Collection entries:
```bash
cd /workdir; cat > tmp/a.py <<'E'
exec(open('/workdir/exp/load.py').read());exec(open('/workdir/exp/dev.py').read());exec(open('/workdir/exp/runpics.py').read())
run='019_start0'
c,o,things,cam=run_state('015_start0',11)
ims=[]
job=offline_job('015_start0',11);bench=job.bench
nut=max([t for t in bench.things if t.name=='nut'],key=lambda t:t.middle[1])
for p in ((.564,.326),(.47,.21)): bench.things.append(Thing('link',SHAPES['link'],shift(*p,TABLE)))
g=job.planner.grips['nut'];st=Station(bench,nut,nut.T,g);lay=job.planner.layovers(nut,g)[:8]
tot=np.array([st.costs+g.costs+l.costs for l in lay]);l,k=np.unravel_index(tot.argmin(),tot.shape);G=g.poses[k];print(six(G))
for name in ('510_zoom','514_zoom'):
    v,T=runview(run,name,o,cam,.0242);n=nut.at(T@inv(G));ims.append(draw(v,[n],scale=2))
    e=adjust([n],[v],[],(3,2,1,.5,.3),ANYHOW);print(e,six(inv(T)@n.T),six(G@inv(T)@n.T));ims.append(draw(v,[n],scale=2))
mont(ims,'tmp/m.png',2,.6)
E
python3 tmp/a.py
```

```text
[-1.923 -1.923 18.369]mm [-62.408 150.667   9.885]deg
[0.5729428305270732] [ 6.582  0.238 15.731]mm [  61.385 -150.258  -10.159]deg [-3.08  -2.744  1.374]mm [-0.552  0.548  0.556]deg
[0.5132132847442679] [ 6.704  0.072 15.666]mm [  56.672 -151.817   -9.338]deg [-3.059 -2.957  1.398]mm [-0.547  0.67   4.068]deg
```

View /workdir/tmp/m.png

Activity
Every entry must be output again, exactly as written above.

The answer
```bash
cd /workdir; cat > tmp/a.py <<'E'
exec(open('/workdir/exp/load.py').read());exec(open('/workdir/exp/dev.py').read());exec(open('/workdir/exp/runpics.py').read())
run='019_start0'
c,o,things,cam=run_state('015_start0',11)
ims=[]
job=offline_job('015_start0',11);bench=job.bench
nut=max([t for t in bench.things if t.name=='nut'],key=lambda t:t.middle[1])
for p in ((.564,.326),(.47,.21)): bench.things.append(Thing('link',SHAPES['link'],shift(*p,TABLE)))
g=job.planner.grips['nut'];st=Station(bench,nut,nut.T,g);lay=job.planner.layovers(nut,g)[:8]
tot=np.array([st.costs+g.costs+l.costs for l in lay]);l,k=np.unravel_index(tot.argmin(),tot.shape);G=g.poses[k];print(six(G))
for name in ('510_zoom','514_zoom'):
    v,T=runview(run,name,o,cam,.0242);n=nut.at(T@inv(G));ims.append(draw(v,[n],scale=2))
    e=adjust([n],[v],[],(3,2,1,.5,.3),ANYHOW);print(e,six(inv(T)@n.T),six(G@inv(T)@n.T));ims.append(draw(v,[n],scale=2))
mont(ims,'tmp/m.png',2,.6)
E
python3 tmp/a.py
```

```text
[-1.923 -1.923 18.369]mm [-62.408 150.667   9.885]deg
[0.5729428305270732] [ 6.582  0.238 15.731]mm [  61.385 -150.258  -10.159]deg [-3.08  -2.744  1.374]mm [-0.552  0.548  0.556]deg
[0.5132132847442679] [ 6.704  0.072 15.666]mm [  56.672 -151.817   -9.338]deg [-3.059 -2.957  1.398]mm [-0.547  0.67   4.068]deg
```

View /workdir/tmp/m.png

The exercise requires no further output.